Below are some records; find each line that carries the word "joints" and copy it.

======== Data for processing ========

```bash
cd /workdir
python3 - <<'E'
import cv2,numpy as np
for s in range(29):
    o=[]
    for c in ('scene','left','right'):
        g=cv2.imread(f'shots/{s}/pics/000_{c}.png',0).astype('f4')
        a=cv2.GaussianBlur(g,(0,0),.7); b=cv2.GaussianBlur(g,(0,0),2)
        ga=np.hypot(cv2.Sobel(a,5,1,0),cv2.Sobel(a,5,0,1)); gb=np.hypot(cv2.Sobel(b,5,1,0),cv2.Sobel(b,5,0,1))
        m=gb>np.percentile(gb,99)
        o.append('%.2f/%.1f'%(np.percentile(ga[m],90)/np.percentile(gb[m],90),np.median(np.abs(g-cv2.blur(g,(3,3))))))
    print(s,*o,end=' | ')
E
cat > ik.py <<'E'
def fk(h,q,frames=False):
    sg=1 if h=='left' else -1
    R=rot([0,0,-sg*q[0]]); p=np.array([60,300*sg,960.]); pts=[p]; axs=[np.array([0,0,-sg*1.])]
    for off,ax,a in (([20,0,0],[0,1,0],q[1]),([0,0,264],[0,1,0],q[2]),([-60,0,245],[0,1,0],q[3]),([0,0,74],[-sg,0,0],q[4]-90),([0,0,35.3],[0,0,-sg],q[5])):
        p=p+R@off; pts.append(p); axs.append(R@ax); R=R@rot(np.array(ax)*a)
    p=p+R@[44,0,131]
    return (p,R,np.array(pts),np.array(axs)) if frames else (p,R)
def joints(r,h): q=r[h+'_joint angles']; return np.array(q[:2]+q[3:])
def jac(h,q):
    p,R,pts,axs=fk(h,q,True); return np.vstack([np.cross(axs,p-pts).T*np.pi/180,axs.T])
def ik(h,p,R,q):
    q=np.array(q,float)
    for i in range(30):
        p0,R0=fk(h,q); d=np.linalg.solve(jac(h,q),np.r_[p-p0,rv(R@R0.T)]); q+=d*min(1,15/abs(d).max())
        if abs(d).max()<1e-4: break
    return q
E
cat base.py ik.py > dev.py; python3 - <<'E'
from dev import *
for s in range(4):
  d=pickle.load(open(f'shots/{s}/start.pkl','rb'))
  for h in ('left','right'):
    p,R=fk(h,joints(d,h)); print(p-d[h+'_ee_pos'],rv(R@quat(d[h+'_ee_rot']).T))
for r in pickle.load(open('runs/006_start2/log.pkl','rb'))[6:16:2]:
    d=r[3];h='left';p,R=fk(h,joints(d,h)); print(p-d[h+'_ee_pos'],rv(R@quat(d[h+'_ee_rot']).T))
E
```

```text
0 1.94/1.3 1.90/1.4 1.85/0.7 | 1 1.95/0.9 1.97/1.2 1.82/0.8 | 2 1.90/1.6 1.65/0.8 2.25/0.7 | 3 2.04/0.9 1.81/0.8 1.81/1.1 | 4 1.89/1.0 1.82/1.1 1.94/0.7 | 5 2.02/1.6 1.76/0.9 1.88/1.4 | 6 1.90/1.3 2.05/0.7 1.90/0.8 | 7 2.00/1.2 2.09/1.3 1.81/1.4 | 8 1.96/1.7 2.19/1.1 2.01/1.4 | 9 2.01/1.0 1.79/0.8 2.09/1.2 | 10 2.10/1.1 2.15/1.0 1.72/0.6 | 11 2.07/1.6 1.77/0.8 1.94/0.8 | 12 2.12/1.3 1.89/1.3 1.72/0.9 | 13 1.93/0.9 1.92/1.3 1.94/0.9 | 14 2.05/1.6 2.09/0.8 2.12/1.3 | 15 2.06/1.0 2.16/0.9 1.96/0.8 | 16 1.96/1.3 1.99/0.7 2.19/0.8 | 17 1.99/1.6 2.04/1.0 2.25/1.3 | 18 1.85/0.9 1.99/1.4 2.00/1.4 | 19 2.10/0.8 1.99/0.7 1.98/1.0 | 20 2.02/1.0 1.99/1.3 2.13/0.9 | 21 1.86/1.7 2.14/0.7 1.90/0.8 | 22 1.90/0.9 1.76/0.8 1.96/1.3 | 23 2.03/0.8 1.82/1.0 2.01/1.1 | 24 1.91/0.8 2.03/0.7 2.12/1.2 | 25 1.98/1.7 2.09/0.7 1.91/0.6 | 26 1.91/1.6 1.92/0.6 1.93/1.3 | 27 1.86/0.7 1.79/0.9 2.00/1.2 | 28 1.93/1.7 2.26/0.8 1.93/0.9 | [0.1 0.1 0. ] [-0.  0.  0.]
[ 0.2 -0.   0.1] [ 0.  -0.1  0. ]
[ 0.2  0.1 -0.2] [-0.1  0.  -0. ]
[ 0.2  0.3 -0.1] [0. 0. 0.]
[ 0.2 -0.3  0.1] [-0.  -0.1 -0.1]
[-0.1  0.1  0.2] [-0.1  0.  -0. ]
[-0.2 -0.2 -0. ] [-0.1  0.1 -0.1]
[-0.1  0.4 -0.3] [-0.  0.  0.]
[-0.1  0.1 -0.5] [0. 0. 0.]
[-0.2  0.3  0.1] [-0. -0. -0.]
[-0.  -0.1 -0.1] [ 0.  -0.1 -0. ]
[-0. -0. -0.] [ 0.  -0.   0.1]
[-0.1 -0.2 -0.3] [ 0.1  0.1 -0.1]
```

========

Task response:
def joints(r,h): q=r[h+'_joint angles']; return np.array(q[:2]+q[3:])
    p,R=fk(h,joints(d,h)); print(p-d[h+'_ee_pos'],rv(R@quat(d[h+'_ee_rot']).T))
    d=r[3];h='left';p,R=fk(h,joints(d,h)); print(p-d[h+'_ee_pos'],rv(R@quat(d[h+'_ee_rot']).T))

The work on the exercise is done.